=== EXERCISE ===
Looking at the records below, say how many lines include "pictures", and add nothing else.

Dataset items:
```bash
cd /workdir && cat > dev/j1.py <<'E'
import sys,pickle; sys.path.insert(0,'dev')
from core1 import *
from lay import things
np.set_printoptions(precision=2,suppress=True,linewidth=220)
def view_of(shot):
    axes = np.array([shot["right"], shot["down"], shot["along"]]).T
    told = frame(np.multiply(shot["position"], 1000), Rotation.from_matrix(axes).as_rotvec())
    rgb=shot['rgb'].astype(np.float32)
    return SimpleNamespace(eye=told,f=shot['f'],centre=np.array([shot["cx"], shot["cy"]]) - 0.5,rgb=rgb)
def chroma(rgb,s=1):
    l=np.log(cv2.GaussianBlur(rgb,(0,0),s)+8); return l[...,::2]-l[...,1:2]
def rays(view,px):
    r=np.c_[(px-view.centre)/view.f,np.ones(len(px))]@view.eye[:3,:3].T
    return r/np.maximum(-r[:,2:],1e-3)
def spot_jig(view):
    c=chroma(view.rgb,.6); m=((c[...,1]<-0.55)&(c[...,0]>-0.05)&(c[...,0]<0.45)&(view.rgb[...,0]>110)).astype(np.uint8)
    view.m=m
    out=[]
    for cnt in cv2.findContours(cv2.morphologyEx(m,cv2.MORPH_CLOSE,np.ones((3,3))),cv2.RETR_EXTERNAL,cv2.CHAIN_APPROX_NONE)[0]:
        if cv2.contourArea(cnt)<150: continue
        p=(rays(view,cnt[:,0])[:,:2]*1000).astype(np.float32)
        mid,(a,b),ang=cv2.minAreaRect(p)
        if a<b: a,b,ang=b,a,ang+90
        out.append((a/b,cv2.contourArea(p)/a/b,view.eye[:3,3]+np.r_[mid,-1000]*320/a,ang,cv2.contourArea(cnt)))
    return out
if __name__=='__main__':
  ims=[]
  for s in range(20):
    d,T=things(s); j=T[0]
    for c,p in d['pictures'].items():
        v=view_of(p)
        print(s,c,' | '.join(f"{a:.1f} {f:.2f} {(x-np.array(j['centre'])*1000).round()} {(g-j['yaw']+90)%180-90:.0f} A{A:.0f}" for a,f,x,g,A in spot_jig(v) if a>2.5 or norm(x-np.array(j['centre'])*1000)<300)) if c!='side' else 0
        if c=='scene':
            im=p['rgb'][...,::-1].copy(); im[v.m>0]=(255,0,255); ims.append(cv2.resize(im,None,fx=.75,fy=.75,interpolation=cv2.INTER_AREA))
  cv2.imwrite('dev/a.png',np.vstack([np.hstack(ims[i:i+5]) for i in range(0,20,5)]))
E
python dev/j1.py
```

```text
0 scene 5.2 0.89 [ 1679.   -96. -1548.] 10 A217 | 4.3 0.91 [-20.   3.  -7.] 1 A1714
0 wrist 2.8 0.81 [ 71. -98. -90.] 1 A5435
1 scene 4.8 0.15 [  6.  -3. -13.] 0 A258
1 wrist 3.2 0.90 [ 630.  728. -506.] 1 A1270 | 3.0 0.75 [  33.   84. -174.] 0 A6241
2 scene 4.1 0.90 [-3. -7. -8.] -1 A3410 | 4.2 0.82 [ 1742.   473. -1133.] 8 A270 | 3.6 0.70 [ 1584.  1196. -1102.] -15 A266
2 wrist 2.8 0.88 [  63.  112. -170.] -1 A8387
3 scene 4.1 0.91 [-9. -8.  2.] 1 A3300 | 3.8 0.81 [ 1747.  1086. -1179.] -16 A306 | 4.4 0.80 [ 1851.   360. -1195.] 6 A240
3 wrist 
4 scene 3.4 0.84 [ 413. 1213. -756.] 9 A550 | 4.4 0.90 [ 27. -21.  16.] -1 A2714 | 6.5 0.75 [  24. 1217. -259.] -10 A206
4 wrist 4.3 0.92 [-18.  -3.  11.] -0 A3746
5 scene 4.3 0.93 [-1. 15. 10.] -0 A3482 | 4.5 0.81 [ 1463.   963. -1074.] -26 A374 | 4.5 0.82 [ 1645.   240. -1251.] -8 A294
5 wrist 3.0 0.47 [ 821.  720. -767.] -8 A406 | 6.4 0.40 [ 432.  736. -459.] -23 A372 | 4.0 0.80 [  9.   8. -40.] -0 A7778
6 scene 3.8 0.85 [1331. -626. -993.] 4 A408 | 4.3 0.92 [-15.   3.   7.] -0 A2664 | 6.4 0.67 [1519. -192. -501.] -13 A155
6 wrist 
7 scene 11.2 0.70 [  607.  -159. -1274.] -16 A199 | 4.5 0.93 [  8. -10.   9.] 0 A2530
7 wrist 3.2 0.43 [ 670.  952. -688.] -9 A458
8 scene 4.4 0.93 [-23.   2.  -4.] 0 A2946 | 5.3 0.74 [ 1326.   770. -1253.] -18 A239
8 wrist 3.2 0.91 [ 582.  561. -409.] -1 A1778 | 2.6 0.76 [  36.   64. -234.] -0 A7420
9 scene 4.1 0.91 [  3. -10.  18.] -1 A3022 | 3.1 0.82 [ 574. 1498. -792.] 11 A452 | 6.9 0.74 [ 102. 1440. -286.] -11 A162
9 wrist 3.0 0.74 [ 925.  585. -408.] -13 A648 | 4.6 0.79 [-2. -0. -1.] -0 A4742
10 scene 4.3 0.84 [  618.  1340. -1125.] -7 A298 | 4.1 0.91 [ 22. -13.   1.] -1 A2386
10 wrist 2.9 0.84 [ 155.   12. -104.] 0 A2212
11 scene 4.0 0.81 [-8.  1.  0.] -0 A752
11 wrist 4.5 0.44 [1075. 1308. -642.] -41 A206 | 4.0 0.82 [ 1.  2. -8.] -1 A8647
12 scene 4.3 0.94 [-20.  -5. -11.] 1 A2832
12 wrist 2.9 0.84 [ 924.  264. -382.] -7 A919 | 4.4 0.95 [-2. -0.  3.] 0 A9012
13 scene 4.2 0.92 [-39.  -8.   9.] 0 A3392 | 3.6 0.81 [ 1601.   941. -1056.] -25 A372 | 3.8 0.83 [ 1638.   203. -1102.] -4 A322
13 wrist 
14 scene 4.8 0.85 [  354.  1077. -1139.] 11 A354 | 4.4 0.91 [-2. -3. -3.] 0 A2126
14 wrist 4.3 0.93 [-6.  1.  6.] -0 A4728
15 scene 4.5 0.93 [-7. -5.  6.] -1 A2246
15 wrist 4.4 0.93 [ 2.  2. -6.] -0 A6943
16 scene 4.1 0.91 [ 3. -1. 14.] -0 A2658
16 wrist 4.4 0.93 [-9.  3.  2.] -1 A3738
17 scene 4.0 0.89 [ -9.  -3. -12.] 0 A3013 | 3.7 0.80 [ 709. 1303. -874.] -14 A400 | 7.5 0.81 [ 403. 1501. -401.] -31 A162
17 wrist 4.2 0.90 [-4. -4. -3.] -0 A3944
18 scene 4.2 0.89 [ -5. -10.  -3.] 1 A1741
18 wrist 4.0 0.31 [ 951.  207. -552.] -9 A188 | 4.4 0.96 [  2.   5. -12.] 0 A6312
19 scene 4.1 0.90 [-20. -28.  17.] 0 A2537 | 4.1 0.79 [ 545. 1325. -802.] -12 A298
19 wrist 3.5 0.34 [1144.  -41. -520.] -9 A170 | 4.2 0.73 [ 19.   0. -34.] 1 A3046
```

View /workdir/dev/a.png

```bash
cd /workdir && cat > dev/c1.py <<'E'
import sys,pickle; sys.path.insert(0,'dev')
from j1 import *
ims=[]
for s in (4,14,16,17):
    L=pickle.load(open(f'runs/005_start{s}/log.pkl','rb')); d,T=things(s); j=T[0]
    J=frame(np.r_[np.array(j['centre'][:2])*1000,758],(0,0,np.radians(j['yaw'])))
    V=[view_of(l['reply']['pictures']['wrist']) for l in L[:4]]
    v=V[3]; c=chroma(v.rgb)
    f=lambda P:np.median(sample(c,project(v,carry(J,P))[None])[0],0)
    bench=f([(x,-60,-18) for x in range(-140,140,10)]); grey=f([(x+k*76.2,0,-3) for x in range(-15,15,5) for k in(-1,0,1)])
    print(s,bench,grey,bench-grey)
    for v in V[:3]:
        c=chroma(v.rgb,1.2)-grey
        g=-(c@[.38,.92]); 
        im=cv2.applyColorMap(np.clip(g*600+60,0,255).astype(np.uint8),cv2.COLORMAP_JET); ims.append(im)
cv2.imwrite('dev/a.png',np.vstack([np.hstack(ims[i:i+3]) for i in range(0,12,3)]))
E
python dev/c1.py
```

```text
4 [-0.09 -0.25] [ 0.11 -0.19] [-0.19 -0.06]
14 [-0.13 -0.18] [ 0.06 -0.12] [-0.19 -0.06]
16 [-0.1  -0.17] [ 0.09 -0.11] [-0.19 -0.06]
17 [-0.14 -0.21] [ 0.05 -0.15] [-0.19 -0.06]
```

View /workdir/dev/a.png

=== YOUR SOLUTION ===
2